Pajé marajoara e ambientalista, Zeneida Lima será homenageada pela Beija-Flor no Carnaval 2027

Nascida em Soure, no arquipélago do Marajó, a pajé, compositora e ativista Zeneida Lima, de 91 anos, foi anunciada como homenageada da Beija-Flor de Nilópolis no Carnaval do Rio de Janeiro de 2027. A trajetória da líder cultural será tema do enredo “Zeneida: O Sopro do Pó de Louro”. Reconhecida como a última pajé marajoara, […]

Nascida em Soure, no arquipélago do Marajó, a pajé, compositora e ativista Zeneida Lima, de 91 anos, foi anunciada como homenageada da Beija-Flor de Nilópolis no Carnaval do Rio de Janeiro de 2027. A trajetória da líder cultural será tema do enredo “Zeneida: O Sopro do Pó de Louro”.

Reconhecida como a última pajé marajoara, Zeneida também é fundadora da Instituição Caruanas do Marajó Cultura e Ecologia, que atende cerca de 200 crianças e adolescentes com atividades voltadas à educação, música, dança e preservação ambiental.

A história da paraense ganhou projeção nacional com o livro O Mundo Místico dos Caruanas da Ilha do Marajó, que inspirou o desfile campeão da Beija-Flor em 1998, intitulado “O mundo místico dos caruanas nas águas do Patu-Anu”. Desde então, Zeneida mantém uma relação próxima com a escola e relembra ter contribuído diretamente para a vitória daquele ano.

Segundo a pajé, sua iniciação espiritual ocorreu ainda na infância, após um episódio em que teria sido levada por “seres encantados”, permanecendo desaparecida por mais de 10 dias.

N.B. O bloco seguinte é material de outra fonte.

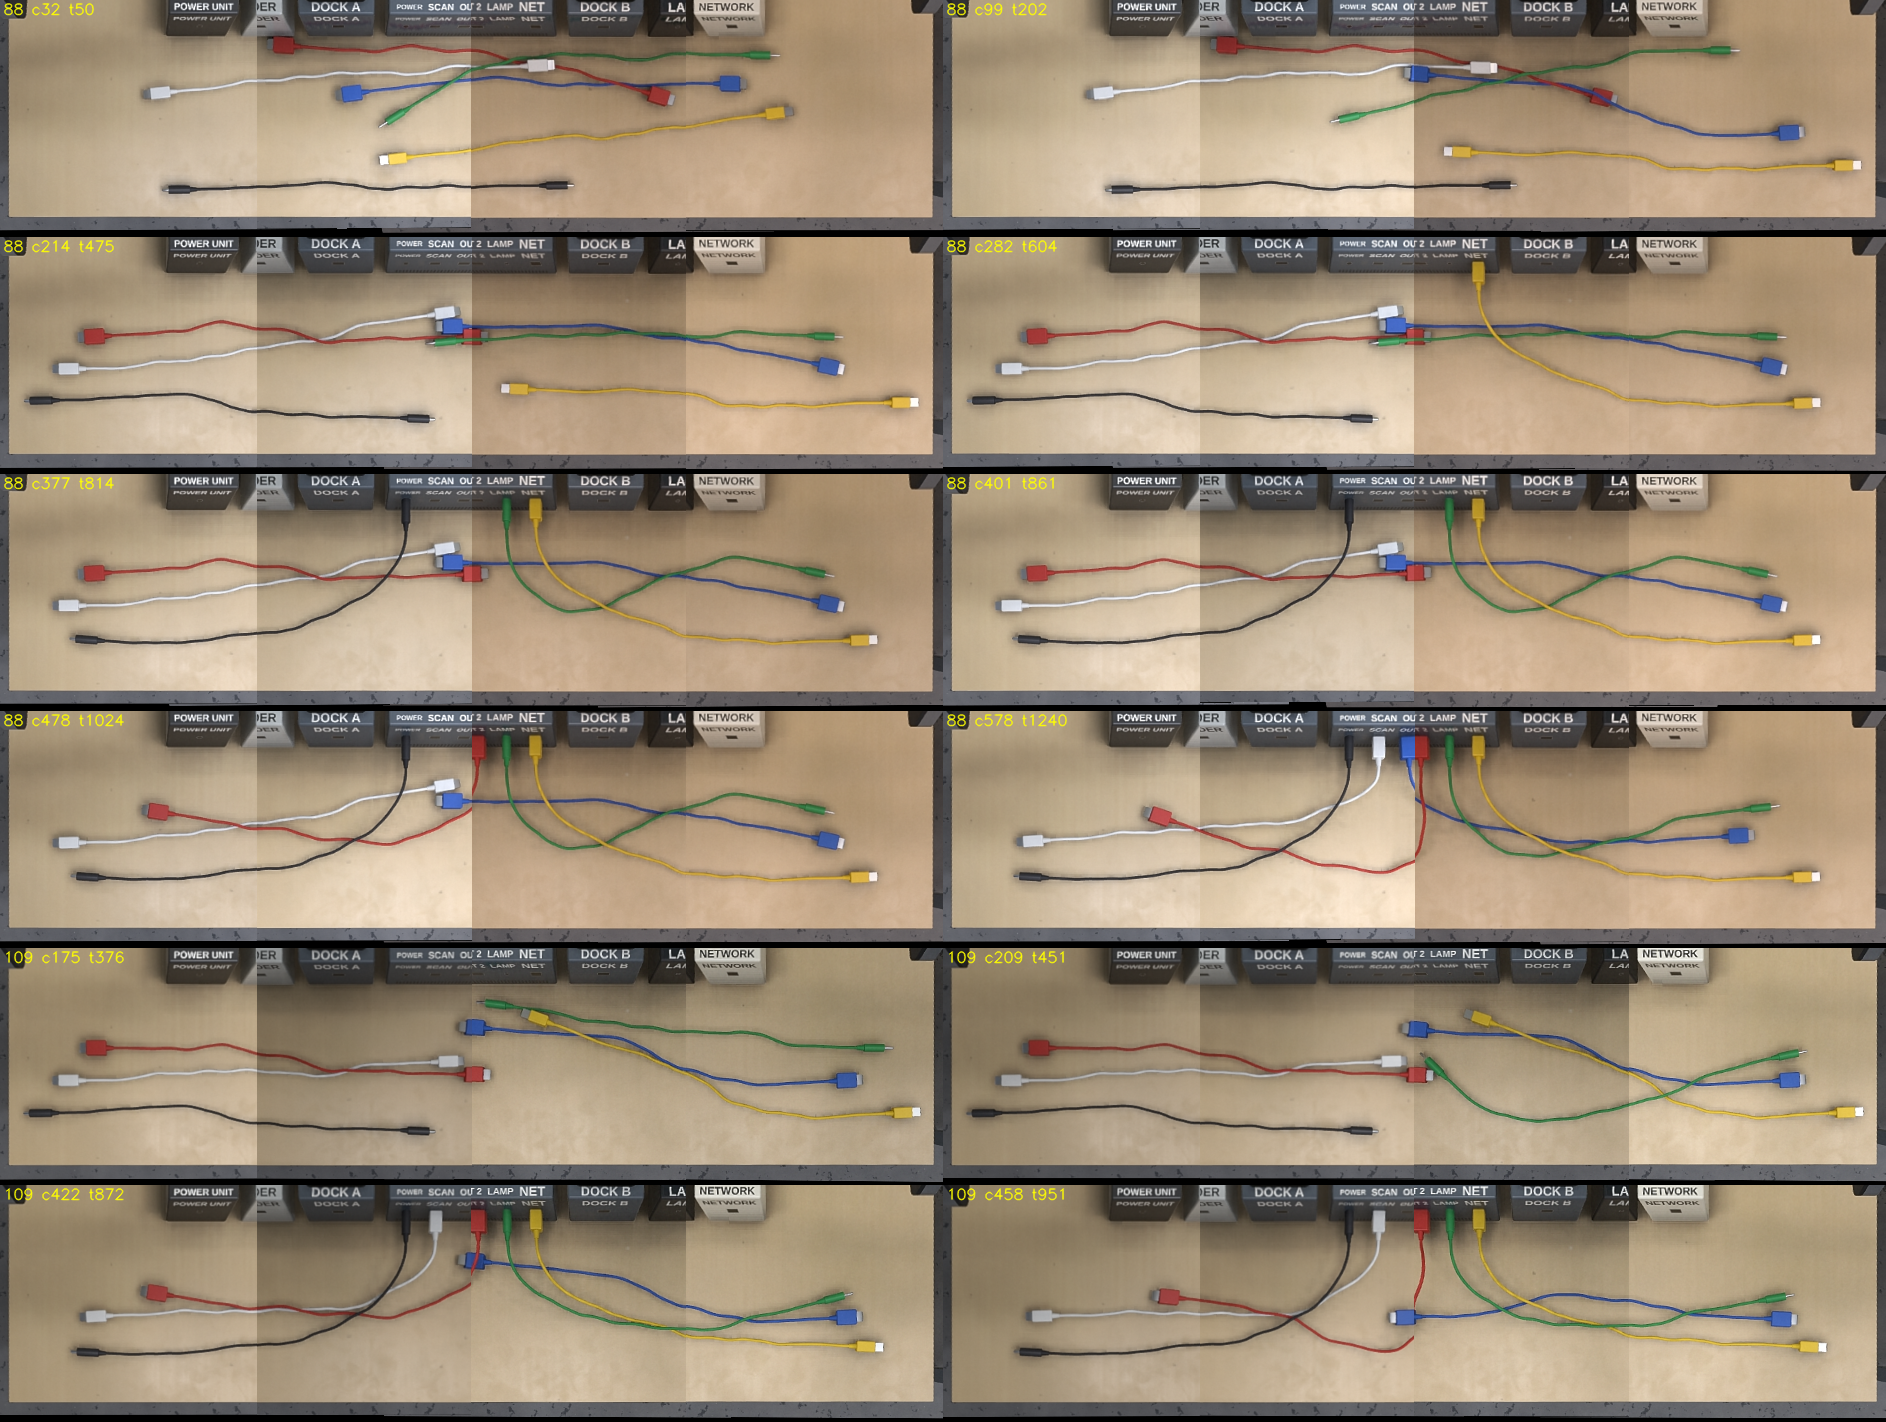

A partir daí, passou a atuar como curadora e líder espiritual desde muito jovem.

Ao longo da vida, Zeneida também se destacou na área educacional e cultural. Em 2021, recebeu o título de Doutora Honoris Causa da Universidade do Estado do Pará, em reconhecimento às contribuições para os saberes amazônicos. Sua trajetória também foi retratada no filme Encantados.

Na instituição que fundou, a líder marajoara trabalha a conscientização ambiental entre crianças e jovens, defendendo a preservação da natureza e a valorização dos conhecimentos tradicionais.

Quase três décadas após o título histórico, a Beija-Flor retoma a conexão com o Marajó ao levar para a Marquês de Sapucaí a história de vida de Zeneida Lima, em um enredo que promete destacar a espiritualidade e a cultura amazônica.